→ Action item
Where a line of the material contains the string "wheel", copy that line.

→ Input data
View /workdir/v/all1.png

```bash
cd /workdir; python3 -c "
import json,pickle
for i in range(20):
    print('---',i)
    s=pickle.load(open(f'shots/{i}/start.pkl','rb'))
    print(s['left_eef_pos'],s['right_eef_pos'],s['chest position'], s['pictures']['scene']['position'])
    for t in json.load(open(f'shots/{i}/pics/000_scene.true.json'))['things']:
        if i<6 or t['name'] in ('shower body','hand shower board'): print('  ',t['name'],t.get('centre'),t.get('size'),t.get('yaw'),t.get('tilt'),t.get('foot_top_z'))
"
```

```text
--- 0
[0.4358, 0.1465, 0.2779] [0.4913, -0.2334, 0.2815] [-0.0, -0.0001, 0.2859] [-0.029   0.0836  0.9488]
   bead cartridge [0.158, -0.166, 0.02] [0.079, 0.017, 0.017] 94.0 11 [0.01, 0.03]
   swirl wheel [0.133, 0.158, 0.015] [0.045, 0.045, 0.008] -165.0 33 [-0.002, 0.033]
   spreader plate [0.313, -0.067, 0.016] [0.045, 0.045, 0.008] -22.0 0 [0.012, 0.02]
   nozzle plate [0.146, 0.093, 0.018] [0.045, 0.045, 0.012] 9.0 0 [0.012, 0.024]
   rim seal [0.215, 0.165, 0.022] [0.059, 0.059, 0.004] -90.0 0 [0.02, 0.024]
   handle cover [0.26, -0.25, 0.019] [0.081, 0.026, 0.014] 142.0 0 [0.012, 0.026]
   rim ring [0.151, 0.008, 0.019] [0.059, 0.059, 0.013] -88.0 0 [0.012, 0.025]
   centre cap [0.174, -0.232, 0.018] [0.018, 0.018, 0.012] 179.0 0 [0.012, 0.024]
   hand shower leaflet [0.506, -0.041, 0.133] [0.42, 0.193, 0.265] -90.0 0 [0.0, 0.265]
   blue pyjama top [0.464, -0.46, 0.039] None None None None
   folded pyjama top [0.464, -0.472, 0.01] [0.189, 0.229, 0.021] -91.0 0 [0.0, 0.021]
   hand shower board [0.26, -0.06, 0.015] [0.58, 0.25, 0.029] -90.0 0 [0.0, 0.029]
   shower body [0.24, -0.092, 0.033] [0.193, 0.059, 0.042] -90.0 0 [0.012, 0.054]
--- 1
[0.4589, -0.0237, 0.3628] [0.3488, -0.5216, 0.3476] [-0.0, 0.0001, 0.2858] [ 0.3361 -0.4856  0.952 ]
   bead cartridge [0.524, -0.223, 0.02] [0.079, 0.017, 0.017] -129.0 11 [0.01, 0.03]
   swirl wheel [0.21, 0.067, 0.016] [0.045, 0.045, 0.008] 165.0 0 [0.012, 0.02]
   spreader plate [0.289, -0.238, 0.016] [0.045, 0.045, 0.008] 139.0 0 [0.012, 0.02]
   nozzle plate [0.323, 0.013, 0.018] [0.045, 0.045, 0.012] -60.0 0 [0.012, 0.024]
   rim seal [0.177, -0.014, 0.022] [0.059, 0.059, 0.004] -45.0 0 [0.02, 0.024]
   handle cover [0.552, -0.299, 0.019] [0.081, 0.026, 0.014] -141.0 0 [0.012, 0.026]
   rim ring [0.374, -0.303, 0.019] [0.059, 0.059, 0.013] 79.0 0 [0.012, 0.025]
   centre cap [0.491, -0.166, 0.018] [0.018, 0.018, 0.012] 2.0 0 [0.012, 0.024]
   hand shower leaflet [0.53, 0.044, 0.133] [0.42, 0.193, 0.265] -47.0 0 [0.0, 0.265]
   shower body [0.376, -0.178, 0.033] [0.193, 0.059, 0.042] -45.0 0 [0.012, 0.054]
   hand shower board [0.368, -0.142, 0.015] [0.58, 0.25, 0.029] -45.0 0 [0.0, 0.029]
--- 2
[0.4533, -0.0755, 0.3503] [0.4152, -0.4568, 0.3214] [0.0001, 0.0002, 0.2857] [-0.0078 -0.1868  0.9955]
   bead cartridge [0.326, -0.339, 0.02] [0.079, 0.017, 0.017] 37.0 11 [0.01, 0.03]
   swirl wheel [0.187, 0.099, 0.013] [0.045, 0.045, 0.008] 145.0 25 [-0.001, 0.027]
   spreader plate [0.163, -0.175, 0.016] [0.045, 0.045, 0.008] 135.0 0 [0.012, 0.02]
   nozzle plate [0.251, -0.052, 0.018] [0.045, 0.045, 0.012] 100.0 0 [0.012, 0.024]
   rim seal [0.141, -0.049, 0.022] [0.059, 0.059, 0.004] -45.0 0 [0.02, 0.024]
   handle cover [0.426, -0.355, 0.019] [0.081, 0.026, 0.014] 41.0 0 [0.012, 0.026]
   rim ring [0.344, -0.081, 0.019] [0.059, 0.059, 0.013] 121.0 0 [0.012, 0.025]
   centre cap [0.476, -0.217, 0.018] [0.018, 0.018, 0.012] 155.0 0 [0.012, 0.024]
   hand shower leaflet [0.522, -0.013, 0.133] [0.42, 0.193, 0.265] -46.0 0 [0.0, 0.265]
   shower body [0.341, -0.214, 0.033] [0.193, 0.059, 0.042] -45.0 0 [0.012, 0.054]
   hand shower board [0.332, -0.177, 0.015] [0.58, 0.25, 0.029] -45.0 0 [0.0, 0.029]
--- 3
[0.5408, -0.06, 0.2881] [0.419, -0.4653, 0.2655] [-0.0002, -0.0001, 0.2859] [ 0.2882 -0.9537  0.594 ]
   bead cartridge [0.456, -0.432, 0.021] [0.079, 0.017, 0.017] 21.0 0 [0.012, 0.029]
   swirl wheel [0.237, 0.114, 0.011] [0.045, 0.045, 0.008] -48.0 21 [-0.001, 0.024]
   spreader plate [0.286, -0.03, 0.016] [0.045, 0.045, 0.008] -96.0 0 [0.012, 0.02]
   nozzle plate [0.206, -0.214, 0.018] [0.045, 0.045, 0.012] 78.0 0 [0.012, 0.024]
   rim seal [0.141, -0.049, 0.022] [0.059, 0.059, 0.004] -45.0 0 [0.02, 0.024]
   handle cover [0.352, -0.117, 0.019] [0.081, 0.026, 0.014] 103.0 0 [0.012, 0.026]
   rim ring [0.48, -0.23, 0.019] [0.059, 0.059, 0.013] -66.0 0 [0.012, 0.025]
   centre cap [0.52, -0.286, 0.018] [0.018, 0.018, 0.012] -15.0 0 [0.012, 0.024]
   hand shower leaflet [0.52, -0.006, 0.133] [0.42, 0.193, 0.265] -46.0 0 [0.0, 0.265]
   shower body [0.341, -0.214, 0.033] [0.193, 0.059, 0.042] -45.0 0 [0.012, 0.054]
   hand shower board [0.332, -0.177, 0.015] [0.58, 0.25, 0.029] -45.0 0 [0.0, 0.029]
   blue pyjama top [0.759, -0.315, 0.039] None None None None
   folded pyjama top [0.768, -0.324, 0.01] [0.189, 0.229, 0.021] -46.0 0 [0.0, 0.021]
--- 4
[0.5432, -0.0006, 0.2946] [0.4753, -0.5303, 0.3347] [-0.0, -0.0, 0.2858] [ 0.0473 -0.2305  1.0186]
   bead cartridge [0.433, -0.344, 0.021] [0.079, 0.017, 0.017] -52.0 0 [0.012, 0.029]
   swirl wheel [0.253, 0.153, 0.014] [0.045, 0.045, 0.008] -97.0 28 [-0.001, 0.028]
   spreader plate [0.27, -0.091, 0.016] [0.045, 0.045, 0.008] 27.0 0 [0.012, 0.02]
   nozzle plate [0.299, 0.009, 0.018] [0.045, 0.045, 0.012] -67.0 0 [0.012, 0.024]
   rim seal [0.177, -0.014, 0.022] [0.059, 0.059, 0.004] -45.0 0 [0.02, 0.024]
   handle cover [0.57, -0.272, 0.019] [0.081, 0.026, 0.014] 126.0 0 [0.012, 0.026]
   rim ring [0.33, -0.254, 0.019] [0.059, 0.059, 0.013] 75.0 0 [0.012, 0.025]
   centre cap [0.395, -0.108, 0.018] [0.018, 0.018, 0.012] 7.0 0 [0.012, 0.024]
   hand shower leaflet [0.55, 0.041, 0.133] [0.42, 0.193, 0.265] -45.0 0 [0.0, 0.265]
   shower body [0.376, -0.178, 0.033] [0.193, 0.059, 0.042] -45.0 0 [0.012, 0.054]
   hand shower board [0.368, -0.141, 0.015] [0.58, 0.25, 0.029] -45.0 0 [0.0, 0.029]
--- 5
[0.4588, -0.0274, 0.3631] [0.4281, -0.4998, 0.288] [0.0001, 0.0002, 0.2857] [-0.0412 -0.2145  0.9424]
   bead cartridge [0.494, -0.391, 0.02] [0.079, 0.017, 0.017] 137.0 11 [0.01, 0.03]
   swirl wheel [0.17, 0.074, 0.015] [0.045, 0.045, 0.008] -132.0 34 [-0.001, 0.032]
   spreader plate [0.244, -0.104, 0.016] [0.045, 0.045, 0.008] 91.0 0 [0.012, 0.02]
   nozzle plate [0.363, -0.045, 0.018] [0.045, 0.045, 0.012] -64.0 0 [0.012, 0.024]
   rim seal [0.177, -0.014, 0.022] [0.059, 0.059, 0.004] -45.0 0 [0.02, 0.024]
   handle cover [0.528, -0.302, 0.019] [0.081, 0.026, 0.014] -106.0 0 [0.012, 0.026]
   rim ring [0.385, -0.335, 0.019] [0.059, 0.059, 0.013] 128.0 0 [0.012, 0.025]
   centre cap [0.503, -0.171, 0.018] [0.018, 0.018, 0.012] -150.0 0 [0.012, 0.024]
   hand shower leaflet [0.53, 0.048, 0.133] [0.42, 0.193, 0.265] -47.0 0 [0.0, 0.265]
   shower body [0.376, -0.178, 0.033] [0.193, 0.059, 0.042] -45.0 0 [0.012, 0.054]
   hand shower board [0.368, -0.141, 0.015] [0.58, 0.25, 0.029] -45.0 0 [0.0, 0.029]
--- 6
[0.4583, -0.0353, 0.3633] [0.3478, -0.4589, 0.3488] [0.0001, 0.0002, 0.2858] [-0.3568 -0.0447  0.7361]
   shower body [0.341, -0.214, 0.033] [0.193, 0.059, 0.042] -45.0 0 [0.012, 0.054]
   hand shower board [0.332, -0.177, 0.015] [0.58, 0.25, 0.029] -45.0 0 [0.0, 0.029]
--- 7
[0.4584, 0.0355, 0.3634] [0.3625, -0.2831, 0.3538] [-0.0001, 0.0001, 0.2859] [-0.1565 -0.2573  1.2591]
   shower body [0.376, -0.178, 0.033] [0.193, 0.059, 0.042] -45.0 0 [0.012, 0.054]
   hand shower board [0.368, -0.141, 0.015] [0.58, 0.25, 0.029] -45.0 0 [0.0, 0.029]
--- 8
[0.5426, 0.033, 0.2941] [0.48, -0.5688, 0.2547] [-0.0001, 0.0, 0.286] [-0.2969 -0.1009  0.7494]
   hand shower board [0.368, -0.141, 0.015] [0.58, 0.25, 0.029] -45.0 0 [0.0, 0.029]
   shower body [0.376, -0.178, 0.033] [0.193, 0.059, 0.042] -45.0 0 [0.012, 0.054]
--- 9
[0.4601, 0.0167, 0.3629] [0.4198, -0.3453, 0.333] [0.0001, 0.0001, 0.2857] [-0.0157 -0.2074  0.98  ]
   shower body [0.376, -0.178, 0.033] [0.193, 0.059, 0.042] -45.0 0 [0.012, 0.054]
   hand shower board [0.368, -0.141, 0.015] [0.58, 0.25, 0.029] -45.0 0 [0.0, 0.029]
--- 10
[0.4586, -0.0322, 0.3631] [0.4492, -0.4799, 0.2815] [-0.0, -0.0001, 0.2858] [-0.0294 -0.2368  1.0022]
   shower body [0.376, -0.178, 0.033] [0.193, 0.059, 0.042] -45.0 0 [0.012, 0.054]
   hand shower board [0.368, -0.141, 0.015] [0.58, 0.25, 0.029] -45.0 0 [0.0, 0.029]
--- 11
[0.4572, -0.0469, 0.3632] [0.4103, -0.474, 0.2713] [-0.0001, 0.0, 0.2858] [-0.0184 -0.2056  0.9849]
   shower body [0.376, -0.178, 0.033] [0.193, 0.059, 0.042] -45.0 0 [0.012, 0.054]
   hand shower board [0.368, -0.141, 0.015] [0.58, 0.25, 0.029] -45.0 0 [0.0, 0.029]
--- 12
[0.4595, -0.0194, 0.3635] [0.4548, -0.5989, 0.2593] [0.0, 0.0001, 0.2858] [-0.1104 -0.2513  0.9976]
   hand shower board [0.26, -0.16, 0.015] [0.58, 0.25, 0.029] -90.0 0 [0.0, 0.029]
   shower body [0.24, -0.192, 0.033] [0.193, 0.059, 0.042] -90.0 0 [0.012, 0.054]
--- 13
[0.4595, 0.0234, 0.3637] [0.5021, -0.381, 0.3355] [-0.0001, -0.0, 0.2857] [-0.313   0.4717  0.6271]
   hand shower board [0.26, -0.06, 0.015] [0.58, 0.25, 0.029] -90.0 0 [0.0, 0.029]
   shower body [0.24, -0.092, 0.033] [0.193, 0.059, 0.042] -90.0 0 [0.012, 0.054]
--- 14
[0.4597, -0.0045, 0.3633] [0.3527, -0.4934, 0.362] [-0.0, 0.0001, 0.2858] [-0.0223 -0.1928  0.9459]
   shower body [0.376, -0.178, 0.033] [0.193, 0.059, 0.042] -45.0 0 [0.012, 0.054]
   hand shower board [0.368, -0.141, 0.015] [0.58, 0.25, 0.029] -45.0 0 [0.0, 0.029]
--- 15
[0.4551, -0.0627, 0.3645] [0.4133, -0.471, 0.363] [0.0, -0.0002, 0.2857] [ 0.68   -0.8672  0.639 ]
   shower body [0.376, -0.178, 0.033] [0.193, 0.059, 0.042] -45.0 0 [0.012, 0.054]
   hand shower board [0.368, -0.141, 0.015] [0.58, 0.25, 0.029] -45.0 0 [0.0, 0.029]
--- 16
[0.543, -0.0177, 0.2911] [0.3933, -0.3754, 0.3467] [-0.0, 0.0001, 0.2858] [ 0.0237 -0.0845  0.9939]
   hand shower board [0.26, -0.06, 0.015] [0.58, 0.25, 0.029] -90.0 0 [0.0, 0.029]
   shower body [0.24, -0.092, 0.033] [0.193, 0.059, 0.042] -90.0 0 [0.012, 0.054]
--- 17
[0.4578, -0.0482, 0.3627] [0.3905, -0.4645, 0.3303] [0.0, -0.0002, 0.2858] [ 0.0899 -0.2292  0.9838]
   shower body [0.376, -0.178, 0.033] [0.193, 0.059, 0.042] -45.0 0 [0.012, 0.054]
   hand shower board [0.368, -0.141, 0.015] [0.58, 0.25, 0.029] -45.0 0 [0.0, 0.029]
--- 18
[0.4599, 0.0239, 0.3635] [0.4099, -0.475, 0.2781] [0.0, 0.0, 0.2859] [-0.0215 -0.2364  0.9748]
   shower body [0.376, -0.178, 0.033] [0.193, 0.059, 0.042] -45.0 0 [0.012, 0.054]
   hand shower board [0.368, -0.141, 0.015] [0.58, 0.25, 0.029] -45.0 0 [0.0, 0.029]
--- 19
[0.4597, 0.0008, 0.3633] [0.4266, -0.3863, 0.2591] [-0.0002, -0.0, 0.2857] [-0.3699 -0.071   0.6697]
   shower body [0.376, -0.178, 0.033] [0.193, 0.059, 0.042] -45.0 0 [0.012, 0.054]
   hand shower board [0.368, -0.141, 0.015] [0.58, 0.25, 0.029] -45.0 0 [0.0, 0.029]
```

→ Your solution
   swirl wheel [0.133, 0.158, 0.015] [0.045, 0.045, 0.008] -165.0 33 [-0.002, 0.033]
   swirl wheel [0.21, 0.067, 0.016] [0.045, 0.045, 0.008] 165.0 0 [0.012, 0.02]
   swirl wheel [0.187, 0.099, 0.013] [0.045, 0.045, 0.008] 145.0 25 [-0.001, 0.027]
   swirl wheel [0.237, 0.114, 0.011] [0.045, 0.045, 0.008] -48.0 21 [-0.001, 0.024]
   swirl wheel [0.253, 0.153, 0.014] [0.045, 0.045, 0.008] -97.0 28 [-0.001, 0.028]
   swirl wheel [0.17, 0.074, 0.015] [0.045, 0.045, 0.008] -132.0 34 [-0.001, 0.032]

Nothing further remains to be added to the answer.